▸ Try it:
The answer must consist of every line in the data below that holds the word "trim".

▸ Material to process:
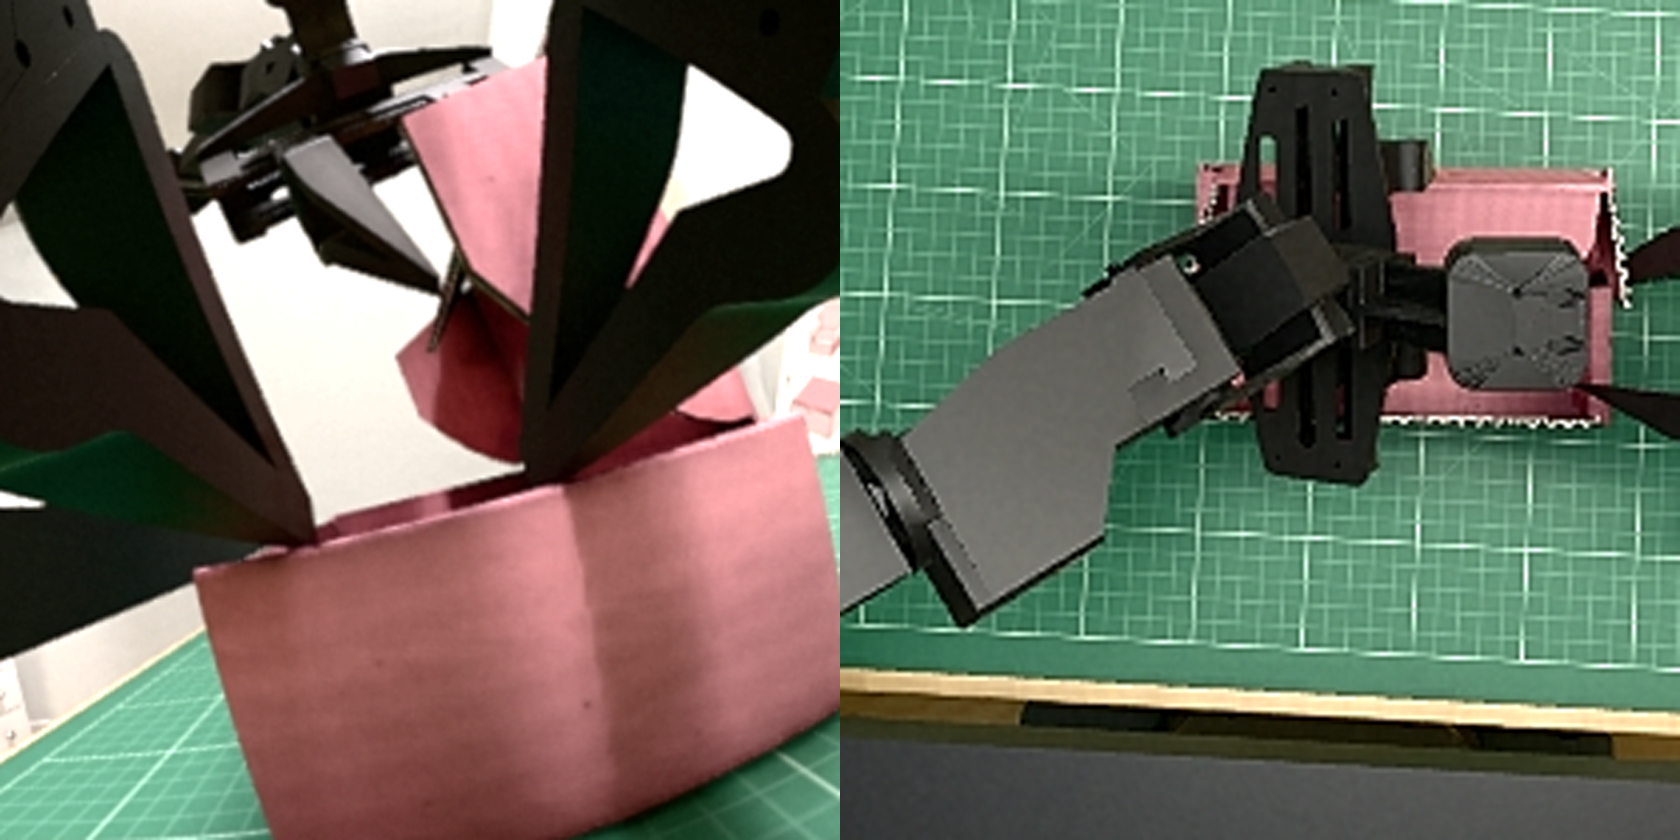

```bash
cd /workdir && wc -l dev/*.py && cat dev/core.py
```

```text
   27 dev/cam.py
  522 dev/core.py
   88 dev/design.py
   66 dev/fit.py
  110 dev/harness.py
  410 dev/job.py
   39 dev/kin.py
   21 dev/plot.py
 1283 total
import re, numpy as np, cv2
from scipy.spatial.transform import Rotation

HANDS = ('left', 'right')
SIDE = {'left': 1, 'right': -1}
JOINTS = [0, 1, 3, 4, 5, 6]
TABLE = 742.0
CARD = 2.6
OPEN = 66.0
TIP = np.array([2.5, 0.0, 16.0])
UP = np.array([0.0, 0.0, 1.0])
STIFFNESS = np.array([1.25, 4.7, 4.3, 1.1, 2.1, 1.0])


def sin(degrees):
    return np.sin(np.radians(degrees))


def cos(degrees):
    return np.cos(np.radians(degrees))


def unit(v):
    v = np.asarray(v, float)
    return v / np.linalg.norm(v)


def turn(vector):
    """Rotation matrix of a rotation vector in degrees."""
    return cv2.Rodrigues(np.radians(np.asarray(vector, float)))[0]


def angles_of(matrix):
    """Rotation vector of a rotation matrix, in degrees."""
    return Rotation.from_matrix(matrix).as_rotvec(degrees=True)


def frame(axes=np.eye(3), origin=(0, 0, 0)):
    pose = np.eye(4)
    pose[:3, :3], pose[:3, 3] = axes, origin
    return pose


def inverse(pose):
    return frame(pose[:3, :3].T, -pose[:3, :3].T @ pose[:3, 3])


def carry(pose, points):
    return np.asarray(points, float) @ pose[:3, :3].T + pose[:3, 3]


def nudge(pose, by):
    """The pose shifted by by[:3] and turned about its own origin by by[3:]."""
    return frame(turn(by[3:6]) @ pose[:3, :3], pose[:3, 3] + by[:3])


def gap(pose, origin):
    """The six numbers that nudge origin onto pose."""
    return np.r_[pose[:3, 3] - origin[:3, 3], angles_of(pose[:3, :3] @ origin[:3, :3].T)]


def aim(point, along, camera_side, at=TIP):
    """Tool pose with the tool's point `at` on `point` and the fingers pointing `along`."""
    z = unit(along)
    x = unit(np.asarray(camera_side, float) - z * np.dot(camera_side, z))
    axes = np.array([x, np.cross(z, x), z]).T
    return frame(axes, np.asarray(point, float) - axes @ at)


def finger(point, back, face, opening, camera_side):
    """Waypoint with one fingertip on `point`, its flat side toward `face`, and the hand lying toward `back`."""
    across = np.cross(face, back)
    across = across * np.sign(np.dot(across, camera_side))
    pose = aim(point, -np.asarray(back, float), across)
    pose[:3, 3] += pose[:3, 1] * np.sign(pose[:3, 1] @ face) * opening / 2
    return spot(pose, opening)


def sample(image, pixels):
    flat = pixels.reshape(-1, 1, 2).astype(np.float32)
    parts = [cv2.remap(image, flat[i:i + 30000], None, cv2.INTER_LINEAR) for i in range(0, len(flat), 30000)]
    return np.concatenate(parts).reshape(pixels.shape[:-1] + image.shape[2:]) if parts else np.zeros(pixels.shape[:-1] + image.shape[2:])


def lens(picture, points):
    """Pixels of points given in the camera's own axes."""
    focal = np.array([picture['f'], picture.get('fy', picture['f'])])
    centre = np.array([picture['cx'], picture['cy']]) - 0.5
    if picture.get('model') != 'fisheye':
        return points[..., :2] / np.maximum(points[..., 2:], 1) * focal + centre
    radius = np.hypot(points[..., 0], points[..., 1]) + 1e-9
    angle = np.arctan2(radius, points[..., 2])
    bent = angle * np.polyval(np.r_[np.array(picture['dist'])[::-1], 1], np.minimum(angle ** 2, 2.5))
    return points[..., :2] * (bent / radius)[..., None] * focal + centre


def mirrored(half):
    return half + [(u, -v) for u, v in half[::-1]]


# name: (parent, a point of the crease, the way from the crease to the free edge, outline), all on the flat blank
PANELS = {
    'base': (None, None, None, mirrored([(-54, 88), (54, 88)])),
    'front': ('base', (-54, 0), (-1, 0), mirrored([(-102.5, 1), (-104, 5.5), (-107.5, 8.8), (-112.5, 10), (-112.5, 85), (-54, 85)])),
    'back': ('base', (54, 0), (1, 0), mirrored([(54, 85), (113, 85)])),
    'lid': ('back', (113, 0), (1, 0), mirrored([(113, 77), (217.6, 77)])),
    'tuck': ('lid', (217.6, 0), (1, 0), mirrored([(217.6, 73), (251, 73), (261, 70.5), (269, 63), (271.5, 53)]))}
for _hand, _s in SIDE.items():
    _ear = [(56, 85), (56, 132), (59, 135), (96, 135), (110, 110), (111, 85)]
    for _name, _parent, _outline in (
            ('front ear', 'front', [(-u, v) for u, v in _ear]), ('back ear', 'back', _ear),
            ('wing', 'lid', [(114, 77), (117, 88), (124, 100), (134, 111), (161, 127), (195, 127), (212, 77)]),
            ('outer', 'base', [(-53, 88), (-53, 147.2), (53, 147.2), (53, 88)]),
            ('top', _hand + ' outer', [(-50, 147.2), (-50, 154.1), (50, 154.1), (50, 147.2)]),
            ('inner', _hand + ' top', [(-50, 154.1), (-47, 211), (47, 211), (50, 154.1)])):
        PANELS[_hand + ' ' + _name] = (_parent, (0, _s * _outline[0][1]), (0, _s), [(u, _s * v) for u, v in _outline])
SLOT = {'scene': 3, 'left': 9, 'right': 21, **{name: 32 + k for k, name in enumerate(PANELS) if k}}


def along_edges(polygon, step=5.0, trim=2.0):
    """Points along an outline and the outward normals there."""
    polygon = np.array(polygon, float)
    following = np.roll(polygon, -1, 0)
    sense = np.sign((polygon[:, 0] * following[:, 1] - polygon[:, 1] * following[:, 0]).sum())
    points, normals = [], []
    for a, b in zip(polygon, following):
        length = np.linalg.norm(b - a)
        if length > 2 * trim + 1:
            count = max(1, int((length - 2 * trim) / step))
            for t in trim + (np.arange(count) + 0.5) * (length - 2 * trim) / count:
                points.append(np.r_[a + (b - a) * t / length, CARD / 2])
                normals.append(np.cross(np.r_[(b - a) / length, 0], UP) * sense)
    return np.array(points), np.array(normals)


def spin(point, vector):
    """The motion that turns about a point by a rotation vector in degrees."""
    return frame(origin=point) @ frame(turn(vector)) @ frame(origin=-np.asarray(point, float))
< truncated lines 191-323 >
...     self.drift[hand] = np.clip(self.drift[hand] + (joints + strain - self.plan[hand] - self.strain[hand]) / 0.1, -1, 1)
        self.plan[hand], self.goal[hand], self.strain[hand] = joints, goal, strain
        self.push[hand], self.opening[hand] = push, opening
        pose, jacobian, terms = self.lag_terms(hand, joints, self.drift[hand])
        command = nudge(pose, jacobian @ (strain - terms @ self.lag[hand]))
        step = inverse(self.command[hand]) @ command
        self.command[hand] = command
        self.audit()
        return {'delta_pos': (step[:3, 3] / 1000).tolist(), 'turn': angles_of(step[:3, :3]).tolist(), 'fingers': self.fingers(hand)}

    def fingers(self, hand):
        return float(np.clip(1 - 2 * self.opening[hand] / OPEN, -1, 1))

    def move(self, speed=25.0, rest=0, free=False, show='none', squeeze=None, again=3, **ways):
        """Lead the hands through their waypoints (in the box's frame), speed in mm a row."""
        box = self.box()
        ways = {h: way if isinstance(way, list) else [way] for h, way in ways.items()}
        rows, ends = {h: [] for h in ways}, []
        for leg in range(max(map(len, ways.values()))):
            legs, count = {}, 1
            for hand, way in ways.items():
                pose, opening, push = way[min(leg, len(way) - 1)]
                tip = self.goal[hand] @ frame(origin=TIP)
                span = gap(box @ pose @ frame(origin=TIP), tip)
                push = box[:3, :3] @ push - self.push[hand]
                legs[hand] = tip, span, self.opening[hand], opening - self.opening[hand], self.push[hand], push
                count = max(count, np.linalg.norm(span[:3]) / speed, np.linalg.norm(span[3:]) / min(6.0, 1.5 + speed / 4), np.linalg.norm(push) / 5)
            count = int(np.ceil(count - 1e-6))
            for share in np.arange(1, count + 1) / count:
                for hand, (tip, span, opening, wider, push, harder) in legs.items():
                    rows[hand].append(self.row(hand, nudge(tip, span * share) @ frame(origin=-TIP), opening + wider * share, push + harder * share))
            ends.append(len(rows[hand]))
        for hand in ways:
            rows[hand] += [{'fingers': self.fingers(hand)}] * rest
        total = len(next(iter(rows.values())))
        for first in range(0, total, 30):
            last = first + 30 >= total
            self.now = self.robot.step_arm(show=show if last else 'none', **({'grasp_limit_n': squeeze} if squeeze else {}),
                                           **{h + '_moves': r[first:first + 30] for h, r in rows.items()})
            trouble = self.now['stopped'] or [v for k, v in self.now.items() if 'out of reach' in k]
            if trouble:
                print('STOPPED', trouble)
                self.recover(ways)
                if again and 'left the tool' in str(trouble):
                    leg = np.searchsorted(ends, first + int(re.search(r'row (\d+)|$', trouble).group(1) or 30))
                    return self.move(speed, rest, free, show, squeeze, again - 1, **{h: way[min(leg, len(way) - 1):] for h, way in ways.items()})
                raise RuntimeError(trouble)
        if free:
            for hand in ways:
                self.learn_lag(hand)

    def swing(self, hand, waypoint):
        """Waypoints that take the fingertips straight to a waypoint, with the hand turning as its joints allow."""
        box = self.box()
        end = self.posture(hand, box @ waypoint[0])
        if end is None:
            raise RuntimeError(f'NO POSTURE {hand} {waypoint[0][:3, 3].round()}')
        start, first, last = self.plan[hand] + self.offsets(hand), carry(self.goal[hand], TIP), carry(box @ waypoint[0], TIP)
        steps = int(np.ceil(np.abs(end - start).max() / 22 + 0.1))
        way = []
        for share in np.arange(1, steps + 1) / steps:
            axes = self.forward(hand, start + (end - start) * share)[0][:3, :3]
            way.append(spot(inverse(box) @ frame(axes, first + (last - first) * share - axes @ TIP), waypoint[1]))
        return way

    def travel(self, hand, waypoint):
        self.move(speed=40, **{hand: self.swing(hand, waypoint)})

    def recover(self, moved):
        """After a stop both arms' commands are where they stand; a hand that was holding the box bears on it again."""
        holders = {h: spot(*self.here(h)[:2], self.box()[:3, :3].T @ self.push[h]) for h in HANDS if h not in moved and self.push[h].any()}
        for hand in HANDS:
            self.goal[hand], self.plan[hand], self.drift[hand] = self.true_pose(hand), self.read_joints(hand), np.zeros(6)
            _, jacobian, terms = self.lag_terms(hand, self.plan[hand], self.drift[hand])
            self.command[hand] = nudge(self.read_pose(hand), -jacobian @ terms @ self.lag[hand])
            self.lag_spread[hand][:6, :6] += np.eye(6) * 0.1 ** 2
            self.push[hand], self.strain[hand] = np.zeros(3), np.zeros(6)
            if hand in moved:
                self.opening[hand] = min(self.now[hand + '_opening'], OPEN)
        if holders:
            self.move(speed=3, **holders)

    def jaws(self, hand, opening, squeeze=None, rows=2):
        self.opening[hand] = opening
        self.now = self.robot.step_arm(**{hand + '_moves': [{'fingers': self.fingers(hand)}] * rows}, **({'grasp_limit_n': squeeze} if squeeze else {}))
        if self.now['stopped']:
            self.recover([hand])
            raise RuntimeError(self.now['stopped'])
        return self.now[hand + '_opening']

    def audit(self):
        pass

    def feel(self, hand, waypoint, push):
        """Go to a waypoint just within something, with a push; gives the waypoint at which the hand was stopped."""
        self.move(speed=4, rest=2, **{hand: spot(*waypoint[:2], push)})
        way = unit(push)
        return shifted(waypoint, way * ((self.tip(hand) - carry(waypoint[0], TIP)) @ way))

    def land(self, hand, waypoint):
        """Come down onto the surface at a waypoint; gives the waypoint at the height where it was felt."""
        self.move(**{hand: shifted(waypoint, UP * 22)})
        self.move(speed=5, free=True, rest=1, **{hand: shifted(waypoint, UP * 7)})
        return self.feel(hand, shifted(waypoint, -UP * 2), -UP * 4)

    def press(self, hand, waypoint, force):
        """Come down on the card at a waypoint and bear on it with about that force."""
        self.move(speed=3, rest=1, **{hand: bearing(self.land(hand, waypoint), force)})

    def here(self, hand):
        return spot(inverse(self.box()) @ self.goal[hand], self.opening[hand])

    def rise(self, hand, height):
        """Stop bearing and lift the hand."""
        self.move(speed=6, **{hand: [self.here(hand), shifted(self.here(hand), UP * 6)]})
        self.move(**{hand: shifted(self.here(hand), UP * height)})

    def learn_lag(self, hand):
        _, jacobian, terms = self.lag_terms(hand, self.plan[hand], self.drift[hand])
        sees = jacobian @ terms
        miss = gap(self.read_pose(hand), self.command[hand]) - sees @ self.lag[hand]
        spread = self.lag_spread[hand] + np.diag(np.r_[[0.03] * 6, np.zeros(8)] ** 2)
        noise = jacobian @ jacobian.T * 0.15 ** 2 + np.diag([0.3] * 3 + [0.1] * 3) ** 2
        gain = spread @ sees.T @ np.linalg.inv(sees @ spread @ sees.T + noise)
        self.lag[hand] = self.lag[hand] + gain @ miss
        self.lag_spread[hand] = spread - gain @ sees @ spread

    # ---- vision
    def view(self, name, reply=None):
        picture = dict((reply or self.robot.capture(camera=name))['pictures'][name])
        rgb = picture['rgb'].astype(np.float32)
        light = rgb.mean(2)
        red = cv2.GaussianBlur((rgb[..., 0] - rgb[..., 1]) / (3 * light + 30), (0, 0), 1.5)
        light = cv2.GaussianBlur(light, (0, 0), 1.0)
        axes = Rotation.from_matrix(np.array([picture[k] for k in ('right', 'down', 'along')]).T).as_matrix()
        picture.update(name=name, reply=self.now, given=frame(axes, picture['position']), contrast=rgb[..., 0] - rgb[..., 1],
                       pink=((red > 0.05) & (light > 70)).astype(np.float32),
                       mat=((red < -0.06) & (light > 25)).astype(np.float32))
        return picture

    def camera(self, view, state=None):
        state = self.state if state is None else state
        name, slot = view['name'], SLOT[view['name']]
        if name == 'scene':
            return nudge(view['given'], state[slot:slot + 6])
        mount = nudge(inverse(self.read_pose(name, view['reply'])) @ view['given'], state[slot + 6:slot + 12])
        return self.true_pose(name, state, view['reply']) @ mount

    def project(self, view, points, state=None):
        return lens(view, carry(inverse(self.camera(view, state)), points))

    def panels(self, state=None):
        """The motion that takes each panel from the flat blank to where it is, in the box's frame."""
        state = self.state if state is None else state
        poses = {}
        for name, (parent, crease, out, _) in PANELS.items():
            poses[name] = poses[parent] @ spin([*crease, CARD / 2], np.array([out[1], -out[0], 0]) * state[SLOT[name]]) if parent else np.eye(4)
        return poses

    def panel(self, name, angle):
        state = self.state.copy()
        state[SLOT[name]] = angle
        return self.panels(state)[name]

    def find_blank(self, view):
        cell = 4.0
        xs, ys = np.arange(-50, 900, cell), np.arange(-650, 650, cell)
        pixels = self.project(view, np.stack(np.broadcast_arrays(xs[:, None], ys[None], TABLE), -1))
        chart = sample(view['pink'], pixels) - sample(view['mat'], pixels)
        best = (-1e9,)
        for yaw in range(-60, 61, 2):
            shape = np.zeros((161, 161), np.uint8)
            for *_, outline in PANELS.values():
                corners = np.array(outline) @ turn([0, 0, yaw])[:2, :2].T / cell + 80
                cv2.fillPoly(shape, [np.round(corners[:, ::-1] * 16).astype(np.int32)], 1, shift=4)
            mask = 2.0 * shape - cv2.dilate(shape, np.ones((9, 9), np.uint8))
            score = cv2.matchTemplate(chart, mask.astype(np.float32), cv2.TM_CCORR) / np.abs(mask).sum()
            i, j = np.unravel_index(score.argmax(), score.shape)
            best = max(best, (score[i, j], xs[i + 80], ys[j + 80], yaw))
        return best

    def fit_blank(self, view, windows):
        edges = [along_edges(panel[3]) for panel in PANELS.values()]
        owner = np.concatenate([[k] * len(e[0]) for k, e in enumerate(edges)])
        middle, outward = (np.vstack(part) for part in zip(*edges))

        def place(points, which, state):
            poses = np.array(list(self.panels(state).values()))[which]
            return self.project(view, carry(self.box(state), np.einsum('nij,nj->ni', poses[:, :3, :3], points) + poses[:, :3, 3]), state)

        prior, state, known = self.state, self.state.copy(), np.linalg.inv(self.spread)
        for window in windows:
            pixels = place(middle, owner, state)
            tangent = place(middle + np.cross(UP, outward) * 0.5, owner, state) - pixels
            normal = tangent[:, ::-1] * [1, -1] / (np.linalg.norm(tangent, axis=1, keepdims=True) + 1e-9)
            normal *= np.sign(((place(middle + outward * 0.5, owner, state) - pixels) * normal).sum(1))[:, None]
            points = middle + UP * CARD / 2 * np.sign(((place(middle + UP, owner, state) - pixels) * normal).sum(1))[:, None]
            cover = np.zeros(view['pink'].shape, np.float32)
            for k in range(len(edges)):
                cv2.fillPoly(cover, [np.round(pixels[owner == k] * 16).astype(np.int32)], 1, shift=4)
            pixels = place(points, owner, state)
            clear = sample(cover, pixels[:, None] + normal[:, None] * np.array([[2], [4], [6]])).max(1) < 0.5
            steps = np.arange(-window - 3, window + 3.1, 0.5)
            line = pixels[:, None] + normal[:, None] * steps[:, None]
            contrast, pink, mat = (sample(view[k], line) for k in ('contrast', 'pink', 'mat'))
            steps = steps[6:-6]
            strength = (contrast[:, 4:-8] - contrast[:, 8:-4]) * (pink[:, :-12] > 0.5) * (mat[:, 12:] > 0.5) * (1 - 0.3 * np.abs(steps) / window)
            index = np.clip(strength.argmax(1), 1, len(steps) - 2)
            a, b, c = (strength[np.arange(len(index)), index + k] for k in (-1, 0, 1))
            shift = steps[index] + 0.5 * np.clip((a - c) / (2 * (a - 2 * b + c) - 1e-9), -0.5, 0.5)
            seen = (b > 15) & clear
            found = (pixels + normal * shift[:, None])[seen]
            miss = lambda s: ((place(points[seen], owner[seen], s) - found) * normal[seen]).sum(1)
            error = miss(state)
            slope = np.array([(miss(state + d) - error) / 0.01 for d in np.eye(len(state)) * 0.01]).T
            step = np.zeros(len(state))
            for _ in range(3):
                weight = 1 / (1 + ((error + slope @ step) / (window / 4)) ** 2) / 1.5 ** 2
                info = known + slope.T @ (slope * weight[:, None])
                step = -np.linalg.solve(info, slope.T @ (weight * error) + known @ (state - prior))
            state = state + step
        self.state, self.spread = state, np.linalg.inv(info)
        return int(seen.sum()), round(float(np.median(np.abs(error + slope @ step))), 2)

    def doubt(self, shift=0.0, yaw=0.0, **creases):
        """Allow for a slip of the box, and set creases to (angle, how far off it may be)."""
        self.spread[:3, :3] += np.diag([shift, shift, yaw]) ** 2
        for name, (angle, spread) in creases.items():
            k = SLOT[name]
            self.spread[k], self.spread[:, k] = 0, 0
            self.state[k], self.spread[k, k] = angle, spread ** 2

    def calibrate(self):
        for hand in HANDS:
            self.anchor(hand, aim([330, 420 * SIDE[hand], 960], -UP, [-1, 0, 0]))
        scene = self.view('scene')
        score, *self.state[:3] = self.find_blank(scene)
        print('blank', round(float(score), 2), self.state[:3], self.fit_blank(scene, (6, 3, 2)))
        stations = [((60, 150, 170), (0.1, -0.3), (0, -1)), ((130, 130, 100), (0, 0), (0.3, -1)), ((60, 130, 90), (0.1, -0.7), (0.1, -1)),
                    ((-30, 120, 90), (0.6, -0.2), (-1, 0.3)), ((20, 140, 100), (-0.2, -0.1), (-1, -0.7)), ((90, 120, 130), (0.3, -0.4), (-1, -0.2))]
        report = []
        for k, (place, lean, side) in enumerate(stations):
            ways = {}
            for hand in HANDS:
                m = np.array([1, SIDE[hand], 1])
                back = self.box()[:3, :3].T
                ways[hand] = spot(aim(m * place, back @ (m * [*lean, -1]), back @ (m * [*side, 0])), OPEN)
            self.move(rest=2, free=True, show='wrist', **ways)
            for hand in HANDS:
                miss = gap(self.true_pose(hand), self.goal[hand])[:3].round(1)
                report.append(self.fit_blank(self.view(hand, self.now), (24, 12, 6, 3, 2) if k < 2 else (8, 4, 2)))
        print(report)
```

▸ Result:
def along_edges(polygon, step=5.0, trim=2.0):
        if length > 2 * trim + 1:
            count = max(1, int((length - 2 * trim) / step))
            for t in trim + (np.arange(count) + 0.5) * (length - 2 * trim) / count:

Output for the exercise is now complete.